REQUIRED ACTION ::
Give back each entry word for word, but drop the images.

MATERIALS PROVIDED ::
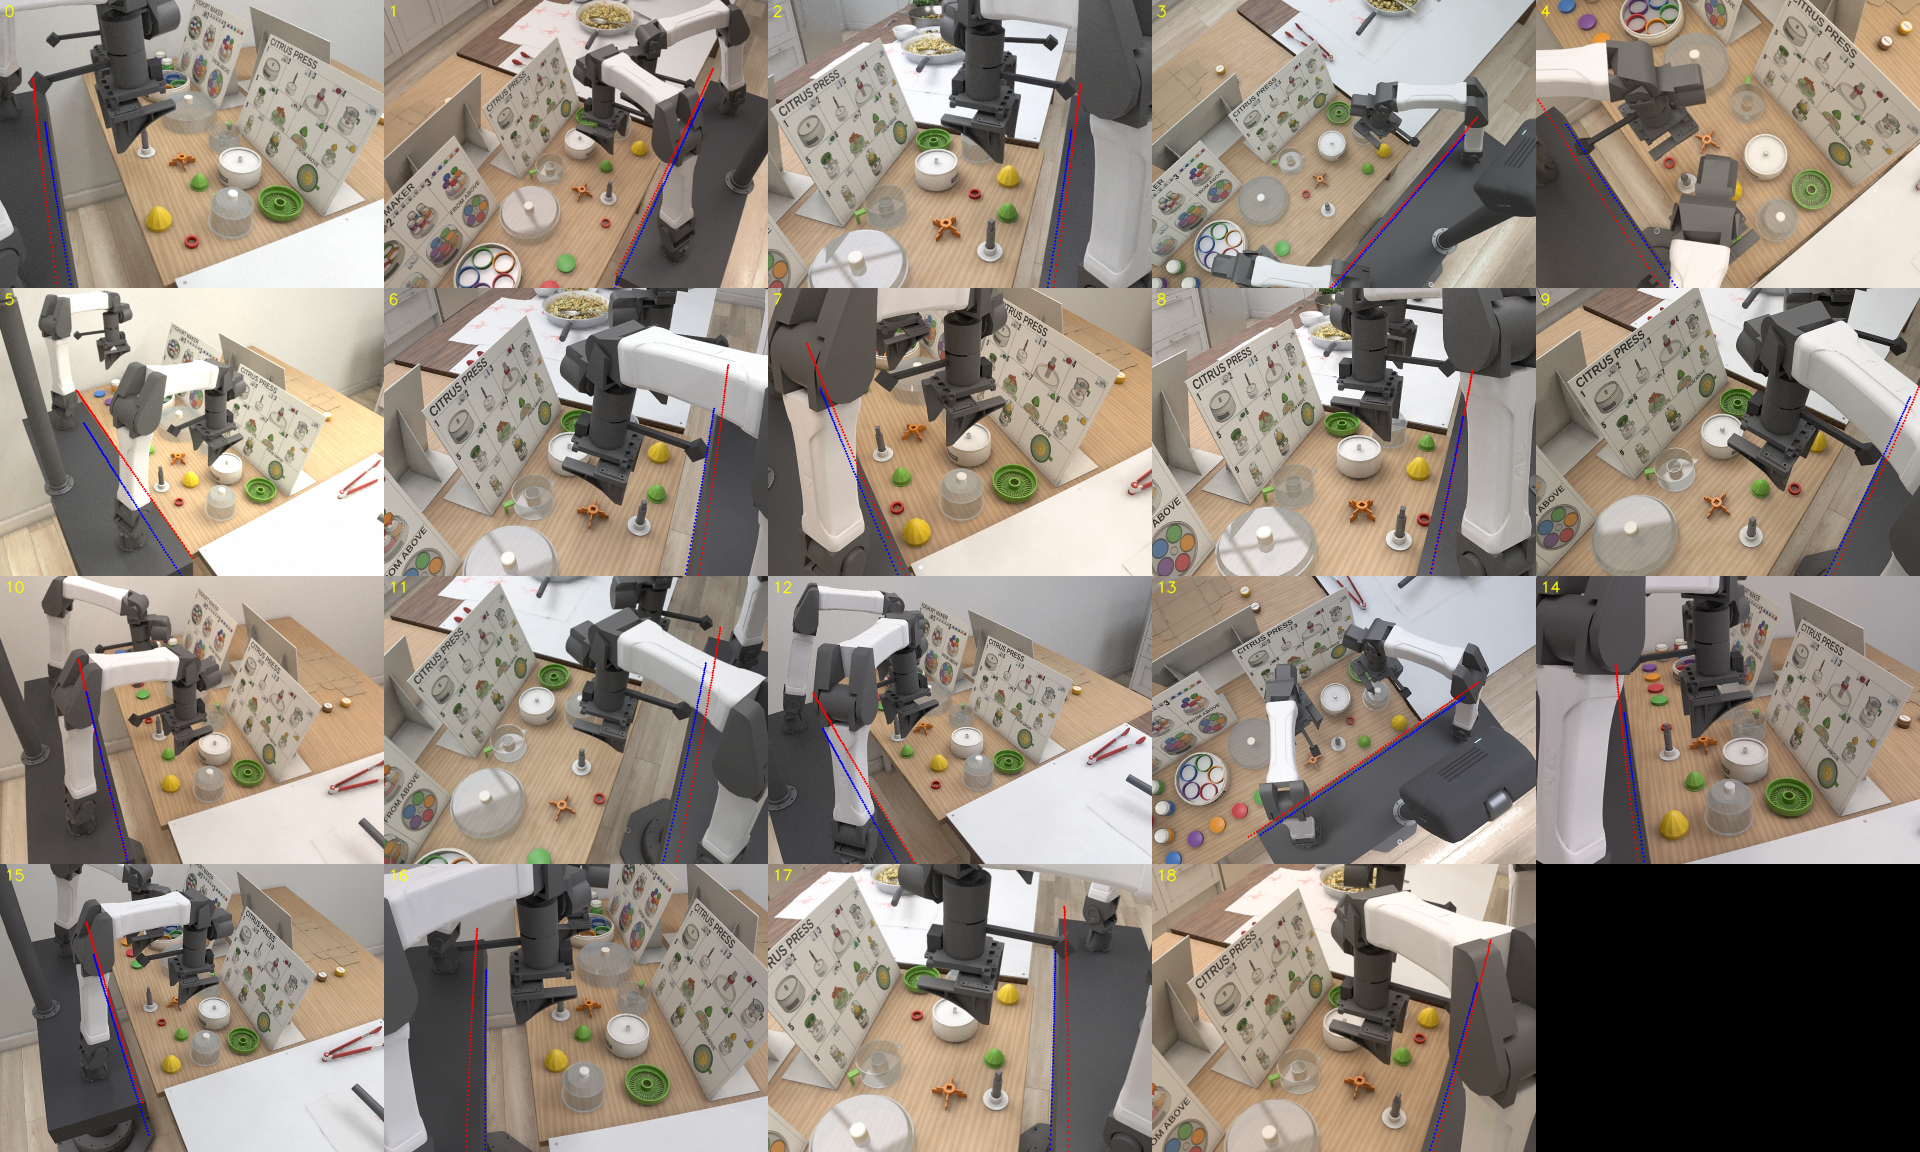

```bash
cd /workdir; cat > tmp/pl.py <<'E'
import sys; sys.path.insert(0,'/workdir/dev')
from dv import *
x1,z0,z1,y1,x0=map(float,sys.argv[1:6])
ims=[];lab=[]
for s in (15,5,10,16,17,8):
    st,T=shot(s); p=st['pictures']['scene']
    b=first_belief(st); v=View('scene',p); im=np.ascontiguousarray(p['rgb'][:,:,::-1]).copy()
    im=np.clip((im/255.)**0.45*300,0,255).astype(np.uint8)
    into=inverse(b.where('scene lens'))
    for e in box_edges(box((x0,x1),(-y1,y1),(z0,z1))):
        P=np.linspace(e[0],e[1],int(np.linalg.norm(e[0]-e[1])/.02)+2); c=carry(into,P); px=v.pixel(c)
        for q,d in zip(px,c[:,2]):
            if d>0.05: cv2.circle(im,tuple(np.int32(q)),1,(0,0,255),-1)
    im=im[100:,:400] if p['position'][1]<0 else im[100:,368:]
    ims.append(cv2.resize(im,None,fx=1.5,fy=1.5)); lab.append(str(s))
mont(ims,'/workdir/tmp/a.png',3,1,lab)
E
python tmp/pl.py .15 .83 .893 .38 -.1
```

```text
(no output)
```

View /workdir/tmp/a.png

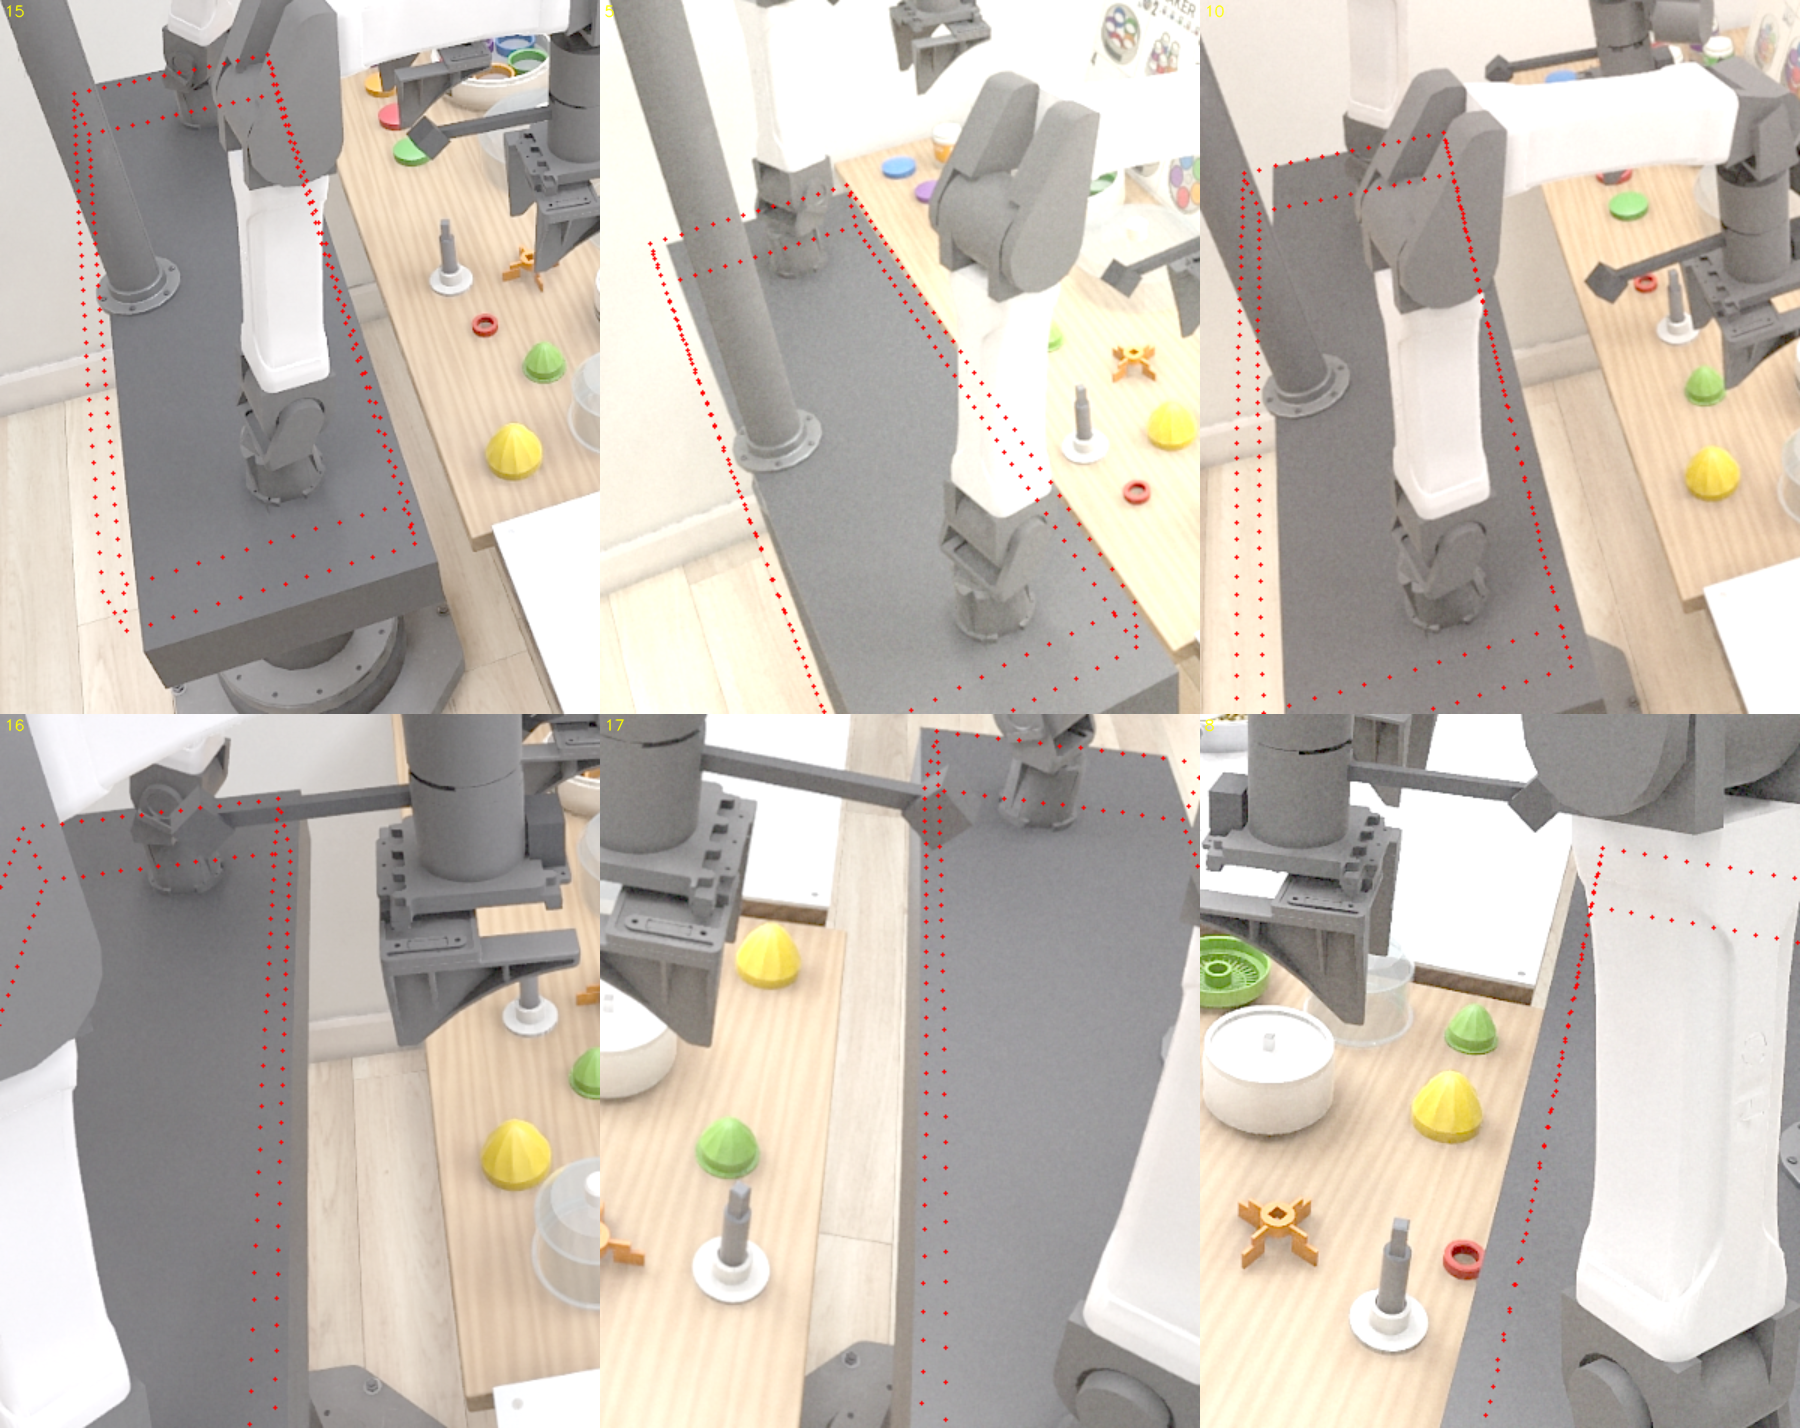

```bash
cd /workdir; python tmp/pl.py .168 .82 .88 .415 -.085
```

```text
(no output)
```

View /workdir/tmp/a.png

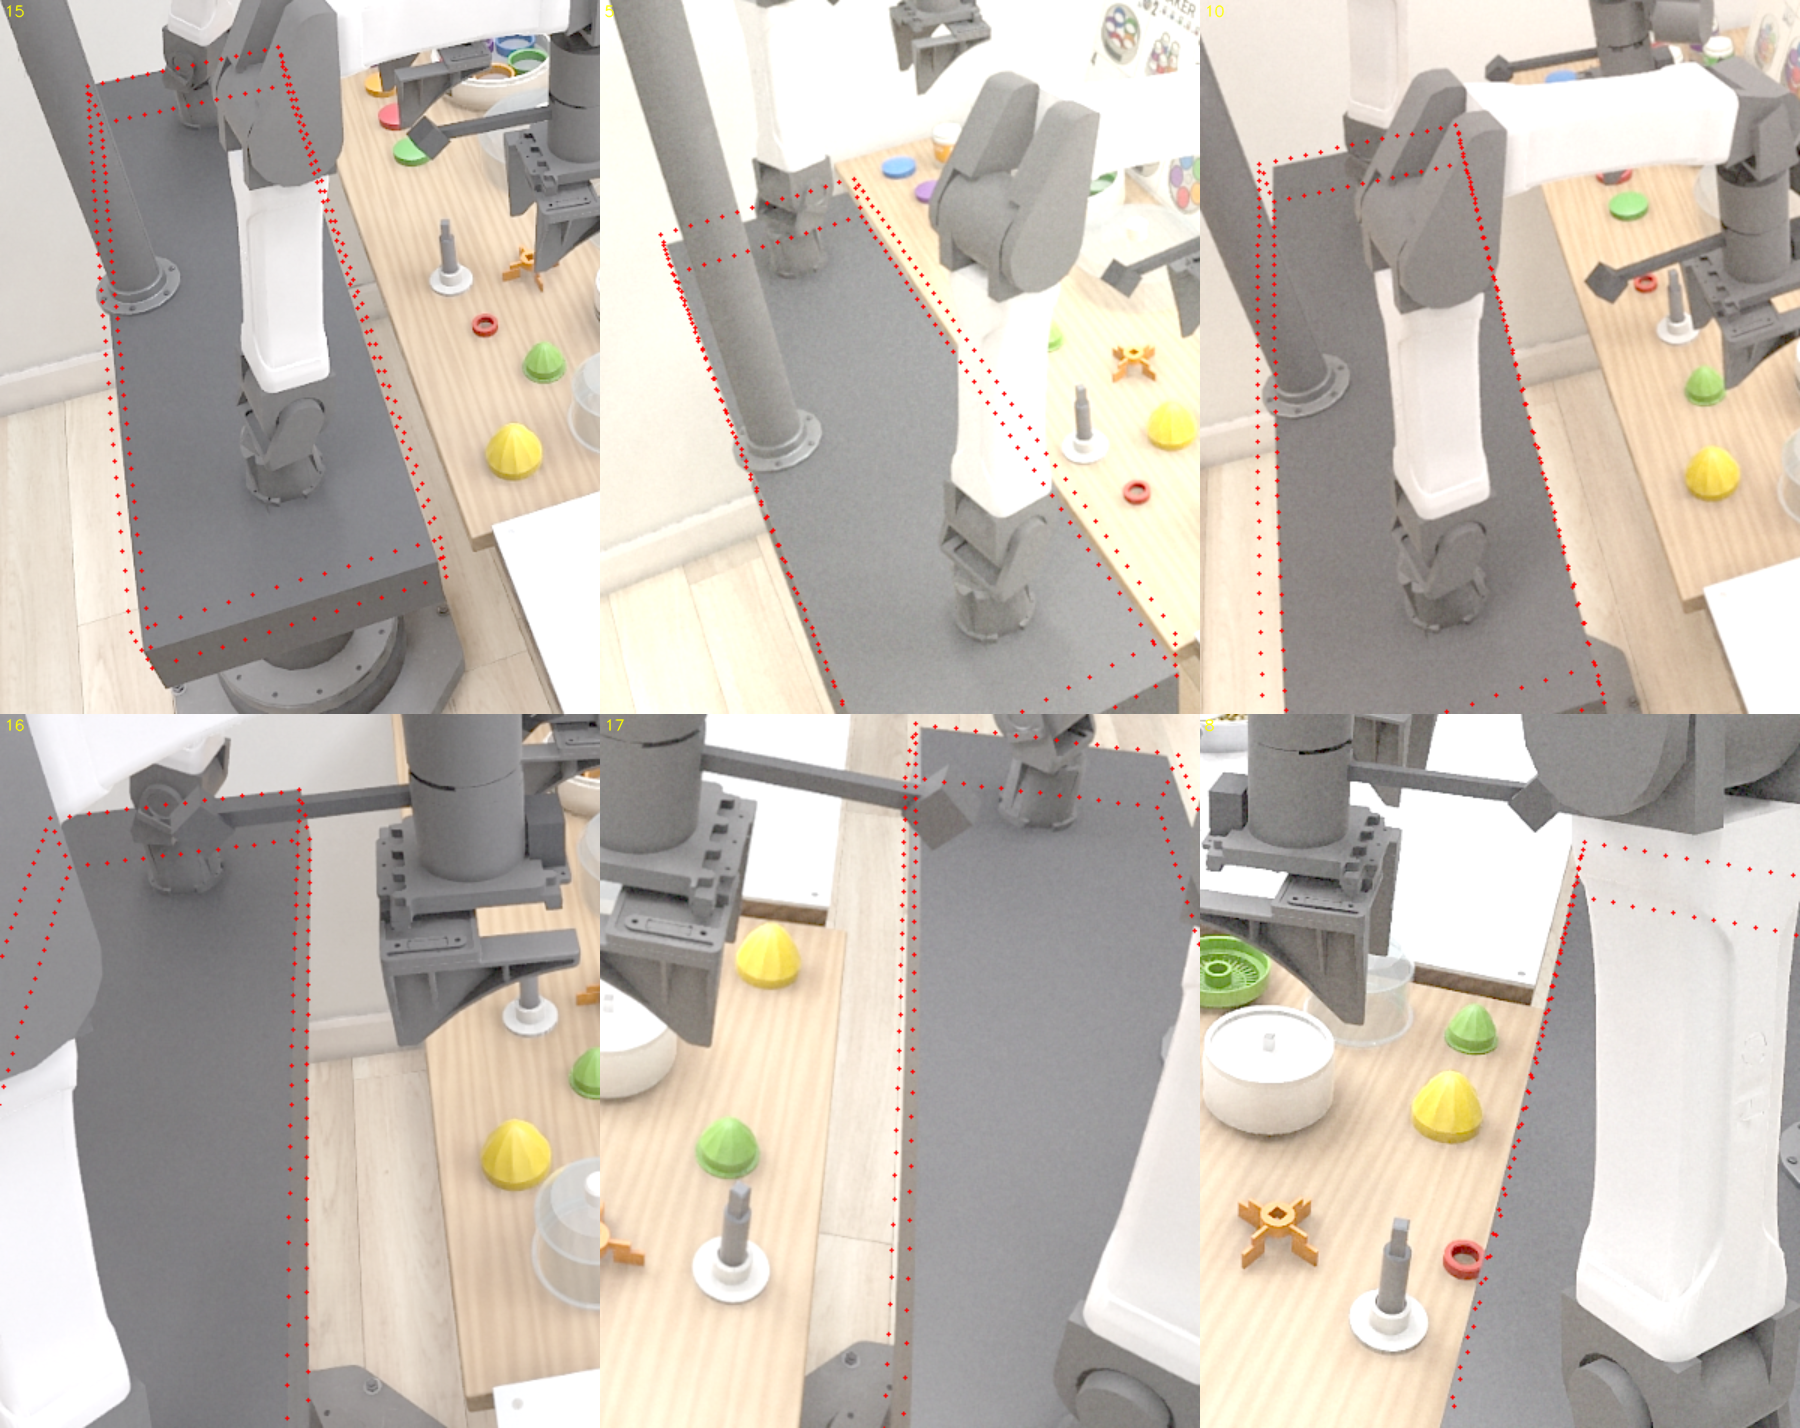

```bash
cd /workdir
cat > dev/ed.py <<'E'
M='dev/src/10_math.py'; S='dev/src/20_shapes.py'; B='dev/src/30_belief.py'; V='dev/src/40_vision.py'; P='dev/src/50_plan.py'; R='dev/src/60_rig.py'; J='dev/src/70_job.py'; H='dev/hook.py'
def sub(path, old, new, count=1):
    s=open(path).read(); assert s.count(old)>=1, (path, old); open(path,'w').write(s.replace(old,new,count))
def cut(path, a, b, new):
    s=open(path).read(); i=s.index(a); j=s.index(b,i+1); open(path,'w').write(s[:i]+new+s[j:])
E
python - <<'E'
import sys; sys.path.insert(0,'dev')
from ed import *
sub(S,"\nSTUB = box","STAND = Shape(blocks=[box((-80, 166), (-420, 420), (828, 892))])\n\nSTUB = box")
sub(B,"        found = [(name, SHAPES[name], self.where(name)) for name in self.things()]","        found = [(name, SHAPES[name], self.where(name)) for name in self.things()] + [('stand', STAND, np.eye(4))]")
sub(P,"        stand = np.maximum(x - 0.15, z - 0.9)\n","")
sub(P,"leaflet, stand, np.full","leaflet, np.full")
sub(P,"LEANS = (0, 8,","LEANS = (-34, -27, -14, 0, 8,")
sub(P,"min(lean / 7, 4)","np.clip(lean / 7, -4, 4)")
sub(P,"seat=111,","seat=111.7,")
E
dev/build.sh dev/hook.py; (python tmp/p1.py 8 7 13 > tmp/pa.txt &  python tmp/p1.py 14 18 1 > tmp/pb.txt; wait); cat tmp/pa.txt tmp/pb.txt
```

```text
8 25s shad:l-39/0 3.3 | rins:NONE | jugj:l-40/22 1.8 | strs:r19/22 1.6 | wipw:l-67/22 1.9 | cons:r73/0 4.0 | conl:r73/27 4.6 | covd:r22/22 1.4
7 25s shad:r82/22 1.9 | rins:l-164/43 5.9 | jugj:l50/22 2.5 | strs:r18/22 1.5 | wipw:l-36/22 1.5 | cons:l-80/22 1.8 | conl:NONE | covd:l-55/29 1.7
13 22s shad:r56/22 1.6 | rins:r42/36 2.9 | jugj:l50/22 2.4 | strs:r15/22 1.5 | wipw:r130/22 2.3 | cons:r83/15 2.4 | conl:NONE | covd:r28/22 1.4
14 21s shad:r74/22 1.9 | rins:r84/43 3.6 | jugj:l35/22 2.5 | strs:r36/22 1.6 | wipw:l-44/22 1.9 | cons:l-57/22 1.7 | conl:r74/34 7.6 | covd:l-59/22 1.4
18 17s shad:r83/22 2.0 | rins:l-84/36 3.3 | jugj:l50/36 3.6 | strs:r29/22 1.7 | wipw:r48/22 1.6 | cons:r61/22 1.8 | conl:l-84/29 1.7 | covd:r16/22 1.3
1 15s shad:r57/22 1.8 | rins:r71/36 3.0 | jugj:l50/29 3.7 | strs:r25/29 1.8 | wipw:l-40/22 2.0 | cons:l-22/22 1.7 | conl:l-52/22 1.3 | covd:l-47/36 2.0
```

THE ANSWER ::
```bash
cd /workdir; cat > tmp/pl.py <<'E'
import sys; sys.path.insert(0,'/workdir/dev')
from dv import *
x1,z0,z1,y1,x0=map(float,sys.argv[1:6])
ims=[];lab=[]
for s in (15,5,10,16,17,8):
    st,T=shot(s); p=st['pictures']['scene']
    b=first_belief(st); v=View('scene',p); im=np.ascontiguousarray(p['rgb'][:,:,::-1]).copy()
    im=np.clip((im/255.)**0.45*300,0,255).astype(np.uint8)
    into=inverse(b.where('scene lens'))
    for e in box_edges(box((x0,x1),(-y1,y1),(z0,z1))):
        P=np.linspace(e[0],e[1],int(np.linalg.norm(e[0]-e[1])/.02)+2); c=carry(into,P); px=v.pixel(c)
        for q,d in zip(px,c[:,2]):
            if d>0.05: cv2.circle(im,tuple(np.int32(q)),1,(0,0,255),-1)
    im=im[100:,:400] if p['position'][1]<0 else im[100:,368:]
    ims.append(cv2.resize(im,None,fx=1.5,fy=1.5)); lab.append(str(s))
mont(ims,'/workdir/tmp/a.png',3,1,lab)
E
python tmp/pl.py .15 .83 .893 .38 -.1
```

```text
(no output)
```

View /workdir/tmp/a.png


```bash
cd /workdir; python tmp/pl.py .168 .82 .88 .415 -.085
```

```text
(no output)
```

View /workdir/tmp/a.png


```bash
cd /workdir
cat > dev/ed.py <<'E'
M='dev/src/10_math.py'; S='dev/src/20_shapes.py'; B='dev/src/30_belief.py'; V='dev/src/40_vision.py'; P='dev/src/50_plan.py'; R='dev/src/60_rig.py'; J='dev/src/70_job.py'; H='dev/hook.py'
def sub(path, old, new, count=1):
    s=open(path).read(); assert s.count(old)>=1, (path, old); open(path,'w').write(s.replace(old,new,count))
def cut(path, a, b, new):
    s=open(path).read(); i=s.index(a); j=s.index(b,i+1); open(path,'w').write(s[:i]+new+s[j:])
E
python - <<'E'
import sys; sys.path.insert(0,'dev')
from ed import *
sub(S,"\nSTUB = box","STAND = Shape(blocks=[box((-80, 166), (-420, 420), (828, 892))])\n\nSTUB = box")
sub(B,"        found = [(name, SHAPES[name], self.where(name)) for name in self.things()]","        found = [(name, SHAPES[name], self.where(name)) for name in self.things()] + [('stand', STAND, np.eye(4))]")
sub(P,"        stand = np.maximum(x - 0.15, z - 0.9)\n","")
sub(P,"leaflet, stand, np.full","leaflet, np.full")
sub(P,"LEANS = (0, 8,","LEANS = (-34, -27, -14, 0, 8,")
sub(P,"min(lean / 7, 4)","np.clip(lean / 7, -4, 4)")
sub(P,"seat=111,","seat=111.7,")
E
dev/build.sh dev/hook.py; (python tmp/p1.py 8 7 13 > tmp/pa.txt &  python tmp/p1.py 14 18 1 > tmp/pb.txt; wait); cat tmp/pa.txt tmp/pb.txt
```

```text
8 25s shad:l-39/0 3.3 | rins:NONE | jugj:l-40/22 1.8 | strs:r19/22 1.6 | wipw:l-67/22 1.9 | cons:r73/0 4.0 | conl:r73/27 4.6 | covd:r22/22 1.4
7 25s shad:r82/22 1.9 | rins:l-164/43 5.9 | jugj:l50/22 2.5 | strs:r18/22 1.5 | wipw:l-36/22 1.5 | cons:l-80/22 1.8 | conl:NONE | covd:l-55/29 1.7
13 22s shad:r56/22 1.6 | rins:r42/36 2.9 | jugj:l50/22 2.4 | strs:r15/22 1.5 | wipw:r130/22 2.3 | cons:r83/15 2.4 | conl:NONE | covd:r28/22 1.4
14 21s shad:r74/22 1.9 | rins:r84/43 3.6 | jugj:l35/22 2.5 | strs:r36/22 1.6 | wipw:l-44/22 1.9 | cons:l-57/22 1.7 | conl:r74/34 7.6 | covd:l-59/22 1.4
18 17s shad:r83/22 2.0 | rins:l-84/36 3.3 | jugj:l50/36 3.6 | strs:r29/22 1.7 | wipw:r48/22 1.6 | cons:r61/22 1.8 | conl:l-84/29 1.7 | covd:r16/22 1.3
1 15s shad:r57/22 1.8 | rins:r71/36 3.0 | jugj:l50/29 3.7 | strs:r25/29 1.8 | wipw:l-40/22 2.0 | cons:l-22/22 1.7 | conl:l-52/22 1.3 | covd:l-47/36 2.0
```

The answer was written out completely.